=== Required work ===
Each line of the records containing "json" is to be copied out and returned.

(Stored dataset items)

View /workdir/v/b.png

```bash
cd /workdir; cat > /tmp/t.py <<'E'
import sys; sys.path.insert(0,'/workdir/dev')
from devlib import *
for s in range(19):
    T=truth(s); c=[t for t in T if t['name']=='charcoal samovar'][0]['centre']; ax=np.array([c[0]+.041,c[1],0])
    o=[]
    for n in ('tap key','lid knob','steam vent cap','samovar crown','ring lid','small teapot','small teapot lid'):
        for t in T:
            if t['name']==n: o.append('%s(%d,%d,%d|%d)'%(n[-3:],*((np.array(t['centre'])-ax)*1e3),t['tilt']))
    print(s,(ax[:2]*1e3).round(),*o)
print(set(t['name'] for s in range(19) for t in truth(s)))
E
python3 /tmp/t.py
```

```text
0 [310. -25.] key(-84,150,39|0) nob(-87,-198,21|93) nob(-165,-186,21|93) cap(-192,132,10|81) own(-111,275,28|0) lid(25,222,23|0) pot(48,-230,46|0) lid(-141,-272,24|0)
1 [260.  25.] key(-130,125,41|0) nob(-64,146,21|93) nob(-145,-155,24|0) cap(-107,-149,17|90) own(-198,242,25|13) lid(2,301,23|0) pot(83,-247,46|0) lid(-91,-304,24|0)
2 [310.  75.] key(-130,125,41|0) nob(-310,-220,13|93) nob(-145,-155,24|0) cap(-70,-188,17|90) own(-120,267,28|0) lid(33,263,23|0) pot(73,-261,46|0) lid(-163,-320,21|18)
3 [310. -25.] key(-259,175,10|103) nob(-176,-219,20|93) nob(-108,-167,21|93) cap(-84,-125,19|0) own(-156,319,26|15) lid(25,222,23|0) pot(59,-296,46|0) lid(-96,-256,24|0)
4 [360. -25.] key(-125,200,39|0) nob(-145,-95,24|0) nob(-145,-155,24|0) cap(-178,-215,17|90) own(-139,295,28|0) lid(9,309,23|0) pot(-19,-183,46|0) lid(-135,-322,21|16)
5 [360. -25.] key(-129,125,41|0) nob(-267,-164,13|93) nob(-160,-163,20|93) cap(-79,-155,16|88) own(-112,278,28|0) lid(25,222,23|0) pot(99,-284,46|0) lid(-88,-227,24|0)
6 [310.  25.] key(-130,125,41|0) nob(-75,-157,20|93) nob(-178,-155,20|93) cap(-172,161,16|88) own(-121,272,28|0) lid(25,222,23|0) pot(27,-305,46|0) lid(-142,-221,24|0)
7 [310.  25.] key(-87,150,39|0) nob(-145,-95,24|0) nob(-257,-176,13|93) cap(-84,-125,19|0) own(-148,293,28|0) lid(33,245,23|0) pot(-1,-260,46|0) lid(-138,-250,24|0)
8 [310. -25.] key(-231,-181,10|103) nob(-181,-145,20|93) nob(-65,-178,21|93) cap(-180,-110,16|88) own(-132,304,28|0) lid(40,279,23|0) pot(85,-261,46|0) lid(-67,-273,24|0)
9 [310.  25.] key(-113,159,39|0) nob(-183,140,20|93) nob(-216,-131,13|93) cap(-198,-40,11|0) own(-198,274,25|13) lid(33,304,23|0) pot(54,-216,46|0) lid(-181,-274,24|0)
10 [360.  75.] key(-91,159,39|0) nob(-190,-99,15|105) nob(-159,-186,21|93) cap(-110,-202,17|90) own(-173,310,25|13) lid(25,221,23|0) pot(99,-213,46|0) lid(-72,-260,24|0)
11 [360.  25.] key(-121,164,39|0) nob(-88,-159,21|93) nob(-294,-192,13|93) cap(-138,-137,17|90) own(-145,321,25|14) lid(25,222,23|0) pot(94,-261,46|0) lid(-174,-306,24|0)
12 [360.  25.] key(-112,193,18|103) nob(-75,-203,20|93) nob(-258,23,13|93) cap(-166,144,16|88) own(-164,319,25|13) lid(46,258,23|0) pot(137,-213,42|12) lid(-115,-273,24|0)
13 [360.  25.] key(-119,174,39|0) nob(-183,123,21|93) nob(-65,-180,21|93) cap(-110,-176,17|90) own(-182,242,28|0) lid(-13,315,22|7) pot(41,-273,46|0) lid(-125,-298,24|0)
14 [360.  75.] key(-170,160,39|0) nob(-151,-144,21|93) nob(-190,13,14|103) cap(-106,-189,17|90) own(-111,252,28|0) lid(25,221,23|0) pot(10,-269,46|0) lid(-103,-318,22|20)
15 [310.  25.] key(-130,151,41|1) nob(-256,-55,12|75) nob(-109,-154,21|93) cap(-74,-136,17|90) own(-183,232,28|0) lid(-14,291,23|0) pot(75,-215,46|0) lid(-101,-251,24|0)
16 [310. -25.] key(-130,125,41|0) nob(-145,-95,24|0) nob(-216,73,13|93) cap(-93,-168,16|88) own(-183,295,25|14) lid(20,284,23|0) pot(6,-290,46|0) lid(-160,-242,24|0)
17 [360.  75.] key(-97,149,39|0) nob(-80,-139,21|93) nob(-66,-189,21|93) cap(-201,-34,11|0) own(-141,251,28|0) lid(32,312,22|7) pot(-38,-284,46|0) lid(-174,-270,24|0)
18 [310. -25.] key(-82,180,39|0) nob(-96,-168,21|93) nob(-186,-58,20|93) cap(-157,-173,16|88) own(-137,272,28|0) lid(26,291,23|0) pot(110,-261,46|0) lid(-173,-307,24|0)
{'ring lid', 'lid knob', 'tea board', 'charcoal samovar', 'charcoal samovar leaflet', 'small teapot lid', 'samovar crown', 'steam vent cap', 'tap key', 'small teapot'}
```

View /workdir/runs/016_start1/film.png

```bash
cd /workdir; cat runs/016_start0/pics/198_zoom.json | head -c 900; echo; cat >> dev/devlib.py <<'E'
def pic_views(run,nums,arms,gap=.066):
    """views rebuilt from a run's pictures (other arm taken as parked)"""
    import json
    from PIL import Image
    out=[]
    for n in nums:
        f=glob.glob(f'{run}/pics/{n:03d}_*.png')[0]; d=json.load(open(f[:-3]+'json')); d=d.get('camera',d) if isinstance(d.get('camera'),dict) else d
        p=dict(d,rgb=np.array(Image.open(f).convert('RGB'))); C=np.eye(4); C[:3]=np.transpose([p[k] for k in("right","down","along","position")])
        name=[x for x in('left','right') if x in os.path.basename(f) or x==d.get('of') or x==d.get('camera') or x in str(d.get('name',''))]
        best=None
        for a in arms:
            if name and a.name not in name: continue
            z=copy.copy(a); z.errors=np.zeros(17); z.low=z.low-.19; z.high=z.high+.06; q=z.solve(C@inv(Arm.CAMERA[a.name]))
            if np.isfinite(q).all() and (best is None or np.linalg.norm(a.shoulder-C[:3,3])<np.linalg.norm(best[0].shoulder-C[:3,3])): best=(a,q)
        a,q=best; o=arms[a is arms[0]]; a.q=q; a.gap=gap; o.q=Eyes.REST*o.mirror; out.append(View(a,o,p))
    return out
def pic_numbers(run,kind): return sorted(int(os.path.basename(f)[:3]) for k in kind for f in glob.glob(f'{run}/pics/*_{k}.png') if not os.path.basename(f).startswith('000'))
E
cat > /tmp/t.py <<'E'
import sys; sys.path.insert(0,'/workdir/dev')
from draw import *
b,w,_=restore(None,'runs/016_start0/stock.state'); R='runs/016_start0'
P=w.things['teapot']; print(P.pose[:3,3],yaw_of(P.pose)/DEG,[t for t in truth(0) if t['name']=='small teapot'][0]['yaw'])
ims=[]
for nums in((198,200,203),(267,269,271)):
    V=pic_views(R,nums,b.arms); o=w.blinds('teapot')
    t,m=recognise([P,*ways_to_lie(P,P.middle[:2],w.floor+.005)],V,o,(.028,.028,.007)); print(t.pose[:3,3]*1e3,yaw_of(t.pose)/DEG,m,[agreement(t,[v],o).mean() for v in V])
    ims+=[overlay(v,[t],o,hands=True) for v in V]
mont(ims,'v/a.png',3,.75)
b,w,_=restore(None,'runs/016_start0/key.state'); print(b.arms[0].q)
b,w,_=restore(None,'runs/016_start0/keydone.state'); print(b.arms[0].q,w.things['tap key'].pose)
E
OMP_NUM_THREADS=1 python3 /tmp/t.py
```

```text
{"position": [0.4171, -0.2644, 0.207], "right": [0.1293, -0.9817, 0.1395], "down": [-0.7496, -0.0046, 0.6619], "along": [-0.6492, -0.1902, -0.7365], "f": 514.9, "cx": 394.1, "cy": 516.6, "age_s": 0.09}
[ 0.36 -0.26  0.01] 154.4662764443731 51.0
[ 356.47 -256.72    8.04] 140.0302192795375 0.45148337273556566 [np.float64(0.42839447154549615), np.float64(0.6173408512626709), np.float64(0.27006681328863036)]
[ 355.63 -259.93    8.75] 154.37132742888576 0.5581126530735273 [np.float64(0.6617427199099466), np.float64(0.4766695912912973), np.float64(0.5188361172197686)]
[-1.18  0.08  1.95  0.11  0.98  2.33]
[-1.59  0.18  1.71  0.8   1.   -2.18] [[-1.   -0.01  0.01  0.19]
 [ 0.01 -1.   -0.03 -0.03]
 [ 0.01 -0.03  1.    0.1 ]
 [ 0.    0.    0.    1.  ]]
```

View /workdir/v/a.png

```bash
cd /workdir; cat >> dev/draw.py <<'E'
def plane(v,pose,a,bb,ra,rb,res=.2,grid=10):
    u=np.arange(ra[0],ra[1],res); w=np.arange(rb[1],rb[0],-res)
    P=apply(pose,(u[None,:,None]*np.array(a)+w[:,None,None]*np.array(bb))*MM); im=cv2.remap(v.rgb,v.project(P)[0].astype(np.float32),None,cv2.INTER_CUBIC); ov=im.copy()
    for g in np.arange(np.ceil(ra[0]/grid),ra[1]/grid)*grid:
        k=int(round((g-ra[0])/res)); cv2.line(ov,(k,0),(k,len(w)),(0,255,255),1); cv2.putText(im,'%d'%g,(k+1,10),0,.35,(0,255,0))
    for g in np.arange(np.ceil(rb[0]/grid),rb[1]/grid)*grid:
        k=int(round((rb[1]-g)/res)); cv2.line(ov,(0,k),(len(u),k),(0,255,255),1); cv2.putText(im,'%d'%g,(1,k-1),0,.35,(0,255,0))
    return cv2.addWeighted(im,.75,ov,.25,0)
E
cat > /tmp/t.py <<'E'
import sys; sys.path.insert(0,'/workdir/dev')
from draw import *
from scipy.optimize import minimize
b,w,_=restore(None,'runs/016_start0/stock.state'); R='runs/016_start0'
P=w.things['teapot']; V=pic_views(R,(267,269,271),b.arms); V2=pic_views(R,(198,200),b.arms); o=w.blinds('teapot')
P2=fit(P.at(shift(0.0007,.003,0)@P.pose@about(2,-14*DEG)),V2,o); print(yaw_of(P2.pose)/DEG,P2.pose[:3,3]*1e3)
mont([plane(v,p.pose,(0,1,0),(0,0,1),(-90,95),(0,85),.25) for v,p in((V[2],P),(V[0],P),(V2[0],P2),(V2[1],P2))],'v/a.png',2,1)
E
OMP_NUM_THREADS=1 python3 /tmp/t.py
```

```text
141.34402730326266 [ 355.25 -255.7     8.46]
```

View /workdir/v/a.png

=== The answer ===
cd /workdir; cat runs/016_start0/pics/198_zoom.json | head -c 900; echo; cat >> dev/devlib.py <<'E'
    import json
        f=glob.glob(f'{run}/pics/{n:03d}_*.png')[0]; d=json.load(open(f[:-3]+'json')); d=d.get('camera',d) if isinstance(d.get('camera'),dict) else d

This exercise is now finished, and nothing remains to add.